Either 1) there is such a thing, or 2) there isn't. Like (the word) "meaning".
If there is no purpose (i,e, we imagine it), then it shouldn't matter what we do.
So, someone who is sure that purpose doesn't exist, can happily walk across minefields, or busy motorways or freeways. Smear themselves with blood and jump into shark-infested waters, or sit and do absolutely nothing - no need to eat or breathe or think about anything. There's no purpose to any of it.
If there is purpose, it only explains behaviour, what's behaviour? Do we have any? Does anything behave or is it an illusion?
If purpose exists, purposeful behaviour exists.
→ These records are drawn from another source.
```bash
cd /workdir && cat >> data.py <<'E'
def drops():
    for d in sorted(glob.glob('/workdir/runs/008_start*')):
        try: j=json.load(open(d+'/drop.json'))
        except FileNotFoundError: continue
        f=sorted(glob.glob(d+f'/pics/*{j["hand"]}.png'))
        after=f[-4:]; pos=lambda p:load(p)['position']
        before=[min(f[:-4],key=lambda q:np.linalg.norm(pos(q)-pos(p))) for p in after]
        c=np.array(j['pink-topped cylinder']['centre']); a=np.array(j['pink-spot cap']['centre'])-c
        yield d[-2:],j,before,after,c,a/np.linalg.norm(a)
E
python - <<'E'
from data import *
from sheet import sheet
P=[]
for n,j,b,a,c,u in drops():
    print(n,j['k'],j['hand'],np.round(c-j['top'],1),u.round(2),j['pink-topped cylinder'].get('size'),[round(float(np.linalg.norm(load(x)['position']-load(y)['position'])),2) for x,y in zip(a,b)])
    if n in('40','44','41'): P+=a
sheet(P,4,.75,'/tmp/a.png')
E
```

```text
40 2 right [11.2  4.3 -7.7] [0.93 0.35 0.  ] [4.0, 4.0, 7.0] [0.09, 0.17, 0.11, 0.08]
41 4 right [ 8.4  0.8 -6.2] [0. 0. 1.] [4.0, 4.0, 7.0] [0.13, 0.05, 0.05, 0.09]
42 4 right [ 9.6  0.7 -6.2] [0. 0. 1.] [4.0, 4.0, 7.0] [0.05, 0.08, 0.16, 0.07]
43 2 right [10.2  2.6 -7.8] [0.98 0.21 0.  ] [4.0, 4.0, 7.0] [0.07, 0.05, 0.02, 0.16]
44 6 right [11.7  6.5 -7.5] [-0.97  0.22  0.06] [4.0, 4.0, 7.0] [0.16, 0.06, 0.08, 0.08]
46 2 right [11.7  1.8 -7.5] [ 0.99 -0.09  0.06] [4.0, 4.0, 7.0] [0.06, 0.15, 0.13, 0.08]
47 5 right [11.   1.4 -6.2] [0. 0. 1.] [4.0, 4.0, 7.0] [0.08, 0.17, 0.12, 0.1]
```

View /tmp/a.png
Animals and things that aren't animals behave purposefully (ie, with purpose). I'm sure of this - as sure as I am that if I climbed in the lion's cage at the zoo, the lions would demonstrate this, by attacking me. The Sun behaves purposefully. A pendulum behaves purposefully.
If there's no such thing, why do we see purposeful behaviour everywhere?
If it's not real, what are you all doing posting all the stuff you keep posting, about the subject?
Why do you believe that you can choose to do what you do, in other words?
How can anyone "give purpose", or choose to, if it doesn't exist? That must "leave something", can we "desire" it, whatever it is? Can Myles tell us?
These are small purposes, not purpose to life as a whole. A small purpose is like a frame of reference. I may chose to pursue a purpose within a certain frame of reference, but in the infinite universe, there is no frame, and thus no purpose.
Humans can decide to have a human purpose, but that doesn't mean there is a purpose to the existence of humans.
Vkothii 02-25-08, 05:15 PM I have a calculator. Each button on my calculator has a specific purpose. I give my calculator to a baby, and as it waves it around, it presses a few buttons. Would you say that there was any purpose behind the commands the calculator excecuted as a resault of the baby mashing the buttons?Yes, the baby was examining the calculator, like babies do. Probably it tasted it? The calculator executes commands. A shovel digs holes.
How do you manage to conclude that giving a tool to another individual means it loses its purpose (as that "particular use" tool)?
What if I took the calculator and used it like a small spade or shovel in a sandpit, and made a sandcastle with it?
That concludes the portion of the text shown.